A simple optimization can be done to maintain the numbers online, thus not needing to do the final grid walkthrough, but that would still leave the worst case runtime at O( \( R \times N^2 \) ) (R is a number of rectangles, N is the side of the grid).

Example run:


./target/release/bin 1 naive < src/input_shuffled.txt
211412

Optimized solution

One thing that struck me is we, human, can quickly compute the answer for the case when 2 huge rectangles overlap by 1:


turn on 0,0 through 500,500
turn on 500,500 through 999,999
turn off 0,0 through 500,500
toggle 500,500 through 999,999

Exapmle where humans can quickly compute the answer, no matter the size of the areas covered:

Note that running this with k=1, k=100, k=1000 should obviously produce the same result of 1 overlapping cell, and humans would be quick to realize that.

However, a naive solution would take progressively longer as we increase k.

The idea of an optimized approach is as follows. We can sweep a vertical line and maintain the set of rectangles that fall into the current horizontal segment.

Code 1: sweeping vertical line


for pair in events_by_x_coord.iter() {
    let x = pair.0;
    if let Some(x_prev_value) = x_prev {
        res += process_vertical_stripe(
            x_prev_value,
            *x,
            &active_set_within_vertical_stripe,
            &events_by_y_coord,
            z_index,
        );
    }
    for e in pair.1 {
        if e.is_open {
            active_set_within_vertical_stripe.insert(e.z_index);
        } else {
            active_set_within_vertical_stripe.remove(&e.z_index);
        }

        x_prev = Some(*pair.0);
    }
}

For a given horizontal segment, we can then sweep another - horizontal - line upwards and maintain a set of rectangles in the current vertical segment.
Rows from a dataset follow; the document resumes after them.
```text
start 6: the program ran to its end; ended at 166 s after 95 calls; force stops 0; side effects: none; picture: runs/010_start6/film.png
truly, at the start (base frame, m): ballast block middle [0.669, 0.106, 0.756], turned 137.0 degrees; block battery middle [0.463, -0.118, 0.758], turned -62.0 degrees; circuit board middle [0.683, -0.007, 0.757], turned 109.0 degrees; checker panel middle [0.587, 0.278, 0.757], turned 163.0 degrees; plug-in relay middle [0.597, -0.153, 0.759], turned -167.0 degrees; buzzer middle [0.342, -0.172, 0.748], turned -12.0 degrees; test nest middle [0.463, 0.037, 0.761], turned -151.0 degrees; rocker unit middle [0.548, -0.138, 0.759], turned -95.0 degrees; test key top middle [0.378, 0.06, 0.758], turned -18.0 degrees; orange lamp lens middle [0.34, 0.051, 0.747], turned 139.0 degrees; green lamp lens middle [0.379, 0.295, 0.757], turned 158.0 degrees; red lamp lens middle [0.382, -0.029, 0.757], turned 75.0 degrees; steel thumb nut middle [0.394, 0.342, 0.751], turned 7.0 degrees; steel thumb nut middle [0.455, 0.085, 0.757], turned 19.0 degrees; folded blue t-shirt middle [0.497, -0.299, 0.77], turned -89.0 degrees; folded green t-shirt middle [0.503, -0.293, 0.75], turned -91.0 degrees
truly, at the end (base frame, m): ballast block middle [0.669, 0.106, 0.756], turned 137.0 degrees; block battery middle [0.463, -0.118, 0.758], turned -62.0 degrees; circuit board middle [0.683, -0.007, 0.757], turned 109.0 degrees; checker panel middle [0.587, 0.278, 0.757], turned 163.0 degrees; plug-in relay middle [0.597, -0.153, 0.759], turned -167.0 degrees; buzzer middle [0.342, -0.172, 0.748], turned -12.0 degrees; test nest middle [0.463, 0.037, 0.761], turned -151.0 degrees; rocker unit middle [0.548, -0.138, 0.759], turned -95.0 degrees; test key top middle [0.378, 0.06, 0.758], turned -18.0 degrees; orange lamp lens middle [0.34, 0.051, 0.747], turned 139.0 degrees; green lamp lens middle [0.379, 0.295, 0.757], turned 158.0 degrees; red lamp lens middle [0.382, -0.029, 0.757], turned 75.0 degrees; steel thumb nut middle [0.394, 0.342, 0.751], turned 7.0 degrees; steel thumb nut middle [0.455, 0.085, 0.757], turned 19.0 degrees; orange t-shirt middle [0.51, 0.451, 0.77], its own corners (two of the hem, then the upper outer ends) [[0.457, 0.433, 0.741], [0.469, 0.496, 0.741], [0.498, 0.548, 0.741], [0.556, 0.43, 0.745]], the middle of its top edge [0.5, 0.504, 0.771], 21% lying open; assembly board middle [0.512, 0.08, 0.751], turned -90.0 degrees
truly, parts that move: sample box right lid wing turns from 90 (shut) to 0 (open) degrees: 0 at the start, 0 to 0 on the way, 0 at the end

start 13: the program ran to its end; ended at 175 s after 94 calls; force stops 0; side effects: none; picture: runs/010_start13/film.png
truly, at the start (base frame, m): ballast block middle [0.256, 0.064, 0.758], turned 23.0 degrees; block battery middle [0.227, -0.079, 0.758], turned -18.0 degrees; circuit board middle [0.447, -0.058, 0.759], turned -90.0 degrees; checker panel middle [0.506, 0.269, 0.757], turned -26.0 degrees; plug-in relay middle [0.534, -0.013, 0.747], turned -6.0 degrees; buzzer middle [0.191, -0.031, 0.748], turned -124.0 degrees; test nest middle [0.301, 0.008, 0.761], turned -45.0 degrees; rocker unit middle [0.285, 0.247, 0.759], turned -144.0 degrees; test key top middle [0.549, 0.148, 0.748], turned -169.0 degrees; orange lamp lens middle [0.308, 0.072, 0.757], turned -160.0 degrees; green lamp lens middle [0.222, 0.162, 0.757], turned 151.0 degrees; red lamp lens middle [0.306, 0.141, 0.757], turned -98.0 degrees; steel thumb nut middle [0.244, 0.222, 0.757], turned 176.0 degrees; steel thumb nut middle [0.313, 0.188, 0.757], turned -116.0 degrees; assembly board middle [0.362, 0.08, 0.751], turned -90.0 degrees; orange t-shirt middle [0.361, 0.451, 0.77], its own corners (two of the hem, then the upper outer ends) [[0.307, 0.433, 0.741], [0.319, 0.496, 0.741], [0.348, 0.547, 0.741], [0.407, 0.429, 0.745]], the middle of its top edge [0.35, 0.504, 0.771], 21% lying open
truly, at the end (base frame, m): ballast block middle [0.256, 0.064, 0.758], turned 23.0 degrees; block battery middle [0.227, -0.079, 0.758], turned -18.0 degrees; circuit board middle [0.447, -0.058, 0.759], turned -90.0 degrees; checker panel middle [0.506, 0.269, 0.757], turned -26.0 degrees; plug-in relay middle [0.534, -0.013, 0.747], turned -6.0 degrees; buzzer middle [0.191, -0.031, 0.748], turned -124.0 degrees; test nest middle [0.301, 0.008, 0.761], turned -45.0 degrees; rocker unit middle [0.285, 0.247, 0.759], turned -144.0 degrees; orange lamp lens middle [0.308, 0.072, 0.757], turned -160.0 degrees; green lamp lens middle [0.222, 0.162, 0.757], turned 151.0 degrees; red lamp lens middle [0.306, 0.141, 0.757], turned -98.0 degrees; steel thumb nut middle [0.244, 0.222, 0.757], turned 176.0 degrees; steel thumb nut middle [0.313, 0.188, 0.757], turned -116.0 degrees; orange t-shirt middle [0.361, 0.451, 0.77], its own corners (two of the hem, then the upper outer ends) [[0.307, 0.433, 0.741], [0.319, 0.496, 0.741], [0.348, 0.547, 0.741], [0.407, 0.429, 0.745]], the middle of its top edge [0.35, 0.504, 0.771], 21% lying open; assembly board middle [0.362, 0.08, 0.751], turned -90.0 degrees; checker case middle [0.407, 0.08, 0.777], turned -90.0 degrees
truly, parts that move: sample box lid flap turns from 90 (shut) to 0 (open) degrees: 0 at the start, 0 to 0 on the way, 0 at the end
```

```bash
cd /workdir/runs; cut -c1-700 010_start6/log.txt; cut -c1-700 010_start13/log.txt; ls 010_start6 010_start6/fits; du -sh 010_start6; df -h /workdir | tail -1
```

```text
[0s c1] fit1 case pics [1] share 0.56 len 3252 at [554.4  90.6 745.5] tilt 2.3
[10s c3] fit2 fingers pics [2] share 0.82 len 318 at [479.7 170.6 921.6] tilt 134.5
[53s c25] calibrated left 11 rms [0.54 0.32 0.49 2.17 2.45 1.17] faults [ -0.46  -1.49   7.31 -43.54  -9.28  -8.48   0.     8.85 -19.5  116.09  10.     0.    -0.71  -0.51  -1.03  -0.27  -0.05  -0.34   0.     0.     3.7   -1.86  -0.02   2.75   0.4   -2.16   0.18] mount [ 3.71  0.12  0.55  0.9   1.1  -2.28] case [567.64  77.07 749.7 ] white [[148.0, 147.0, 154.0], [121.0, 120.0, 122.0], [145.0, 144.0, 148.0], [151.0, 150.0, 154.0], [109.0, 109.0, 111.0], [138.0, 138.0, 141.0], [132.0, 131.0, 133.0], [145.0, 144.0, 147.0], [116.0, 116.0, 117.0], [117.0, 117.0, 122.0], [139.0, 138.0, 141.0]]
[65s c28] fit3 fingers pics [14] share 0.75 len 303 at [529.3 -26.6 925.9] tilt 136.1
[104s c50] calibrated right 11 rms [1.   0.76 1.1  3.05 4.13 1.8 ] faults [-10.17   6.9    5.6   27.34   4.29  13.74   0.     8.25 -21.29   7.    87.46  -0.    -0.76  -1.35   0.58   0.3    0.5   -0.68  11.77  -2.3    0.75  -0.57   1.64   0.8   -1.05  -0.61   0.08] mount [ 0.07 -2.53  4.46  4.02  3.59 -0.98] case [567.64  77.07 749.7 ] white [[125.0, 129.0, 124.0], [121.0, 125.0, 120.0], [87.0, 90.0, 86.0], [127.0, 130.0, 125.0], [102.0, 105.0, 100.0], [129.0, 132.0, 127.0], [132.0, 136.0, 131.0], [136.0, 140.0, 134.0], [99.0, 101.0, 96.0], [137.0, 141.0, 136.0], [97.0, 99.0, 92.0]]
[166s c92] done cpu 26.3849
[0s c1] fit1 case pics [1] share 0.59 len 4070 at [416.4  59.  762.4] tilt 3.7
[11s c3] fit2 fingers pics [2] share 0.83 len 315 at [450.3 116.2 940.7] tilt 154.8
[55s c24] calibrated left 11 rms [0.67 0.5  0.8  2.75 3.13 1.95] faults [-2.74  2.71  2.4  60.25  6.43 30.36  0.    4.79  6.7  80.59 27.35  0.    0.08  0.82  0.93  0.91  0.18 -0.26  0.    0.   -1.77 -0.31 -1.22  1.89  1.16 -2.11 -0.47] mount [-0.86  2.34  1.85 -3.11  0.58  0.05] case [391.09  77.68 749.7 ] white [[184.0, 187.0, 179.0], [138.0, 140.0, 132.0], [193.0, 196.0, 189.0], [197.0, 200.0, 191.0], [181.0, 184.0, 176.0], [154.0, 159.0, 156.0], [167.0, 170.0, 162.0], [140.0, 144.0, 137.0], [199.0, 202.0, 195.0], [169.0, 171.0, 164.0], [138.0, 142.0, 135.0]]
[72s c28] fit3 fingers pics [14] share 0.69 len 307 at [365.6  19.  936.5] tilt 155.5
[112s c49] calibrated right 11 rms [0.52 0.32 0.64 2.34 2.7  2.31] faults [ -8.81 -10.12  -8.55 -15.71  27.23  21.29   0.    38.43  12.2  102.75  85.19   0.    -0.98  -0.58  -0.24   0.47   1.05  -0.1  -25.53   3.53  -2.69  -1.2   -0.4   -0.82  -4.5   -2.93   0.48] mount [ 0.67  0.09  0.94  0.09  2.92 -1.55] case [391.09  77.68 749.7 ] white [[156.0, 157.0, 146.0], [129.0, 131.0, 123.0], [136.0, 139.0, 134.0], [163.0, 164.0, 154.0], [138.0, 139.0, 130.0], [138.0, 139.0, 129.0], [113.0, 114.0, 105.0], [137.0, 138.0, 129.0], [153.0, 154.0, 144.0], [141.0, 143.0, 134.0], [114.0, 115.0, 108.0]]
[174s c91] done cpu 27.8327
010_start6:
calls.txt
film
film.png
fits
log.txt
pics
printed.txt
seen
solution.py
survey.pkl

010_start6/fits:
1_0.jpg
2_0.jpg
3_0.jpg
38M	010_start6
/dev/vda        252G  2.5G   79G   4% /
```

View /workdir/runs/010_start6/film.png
While doing that we can check whether the rectangle is in the horizontal segment, that way having an exact set of rectangles that are present in the current rectangular patch.

Code 2: sweeping horizontal line


for p in events_by_y_coord.iter() {
    let y = p.0;
    if let Some(y_prev_val) = y_prev {
        if !active_set_within_horizontal_stripe.is_empty() {
            res += process_patch(
                x_prev_val,
                x,
                y_prev_val,
                *y,
                &active_on_within_horizontal_stripe,
                &active_off_within_horizontal_stripe,
                &fw_toggle,
                total_rectangles,
            );
        }
    }

    y_prev = Some(*y);

    for e in p.1.iter() {
        if !active_set_within_vertical_stripe.contains(&e.z_index) {
            continue;
        }

        match e.is_open {
            true => {
                active_set_within_horizontal_stripe.insert(e.z_index);
                match e.operation {
                    Operation::On => {
                        active_on_within_horizontal_stripe.insert(e.z_index);
                    }
                    Operation::Off => {
                        active_off_within_horizontal_stripe.insert(e.z_index);
                    }
                    Operation::Toggle => {
                        active_toggle_within_horizontal_stripe.insert(e.z_index);
                        fw_toggle.inc(e.z_index as usize);
                    }
                }
            }
            false => {
                active_set_within_horizontal_stripe.remove(&e.z_index);
                match e.operation {
                    Operation::On => {
                        active_on_within_horizontal_stripe.remove(&e.z_index);
                    }
                    Operation::Off => {
                        active_off_within_horizontal_stripe.remove(&e.z_index);
                    }
                    Operation::Toggle => {
                        active_toggle_within_horizontal_stripe.remove(&e.z_index);
                        fw_toggle.dec(e.z_index as usize);
                    }
                }
            }
        }
    }
}

The next question is how to process a separate patch. The basic idea is this: any sequence of "on", "off" and "toggle" is equivalent to "on" or "off" followed by some numbers of toggles.

For example, 1:"on", 2:"off", 3:"off", 4:"on", 5:"toggle", 6:"on", 7:"toggle" is equivalent to just 6:"on", 7:"toggle" because the "on" at step 6 makes it irrelevant what was the prior sequence.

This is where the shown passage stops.